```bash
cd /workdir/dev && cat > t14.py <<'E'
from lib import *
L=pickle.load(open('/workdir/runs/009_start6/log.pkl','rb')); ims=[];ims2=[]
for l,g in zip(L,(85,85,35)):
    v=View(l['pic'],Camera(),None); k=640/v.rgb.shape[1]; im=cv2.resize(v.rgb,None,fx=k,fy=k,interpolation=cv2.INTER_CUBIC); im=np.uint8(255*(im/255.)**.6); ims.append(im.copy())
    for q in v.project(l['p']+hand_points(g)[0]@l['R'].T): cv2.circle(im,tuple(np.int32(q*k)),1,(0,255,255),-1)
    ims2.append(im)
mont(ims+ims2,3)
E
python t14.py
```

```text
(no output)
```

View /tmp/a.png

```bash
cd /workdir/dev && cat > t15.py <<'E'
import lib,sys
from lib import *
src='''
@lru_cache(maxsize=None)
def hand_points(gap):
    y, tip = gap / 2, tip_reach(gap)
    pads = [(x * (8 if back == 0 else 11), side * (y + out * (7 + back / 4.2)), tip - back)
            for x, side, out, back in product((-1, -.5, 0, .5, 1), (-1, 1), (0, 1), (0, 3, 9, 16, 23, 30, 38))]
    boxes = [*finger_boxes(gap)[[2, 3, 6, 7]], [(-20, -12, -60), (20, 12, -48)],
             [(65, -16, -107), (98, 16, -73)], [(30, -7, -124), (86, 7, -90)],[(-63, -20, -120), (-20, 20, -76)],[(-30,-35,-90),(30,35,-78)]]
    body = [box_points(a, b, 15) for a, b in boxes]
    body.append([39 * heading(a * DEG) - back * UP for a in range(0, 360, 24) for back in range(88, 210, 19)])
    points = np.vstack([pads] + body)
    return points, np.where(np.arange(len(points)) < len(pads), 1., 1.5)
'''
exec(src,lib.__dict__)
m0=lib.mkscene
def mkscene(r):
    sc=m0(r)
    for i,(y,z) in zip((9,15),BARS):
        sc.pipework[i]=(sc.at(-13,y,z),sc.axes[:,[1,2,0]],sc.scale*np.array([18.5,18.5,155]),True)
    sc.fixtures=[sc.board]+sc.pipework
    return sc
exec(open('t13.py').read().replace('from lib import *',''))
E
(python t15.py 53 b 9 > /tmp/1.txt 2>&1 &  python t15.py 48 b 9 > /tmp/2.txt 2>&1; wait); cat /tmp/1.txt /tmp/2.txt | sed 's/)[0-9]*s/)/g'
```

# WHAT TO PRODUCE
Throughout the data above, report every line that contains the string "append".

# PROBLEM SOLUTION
    v=View(l['pic'],Camera(),None); k=640/v.rgb.shape[1]; im=cv2.resize(v.rgb,None,fx=k,fy=k,interpolation=cv2.INTER_CUBIC); im=np.uint8(255*(im/255.)**.6); ims.append(im.copy())
    ims2.append(im)
    body.append([39 * heading(a * DEG) - back * UP for a in range(0, 360, 24) for back in range(88, 210, 19)])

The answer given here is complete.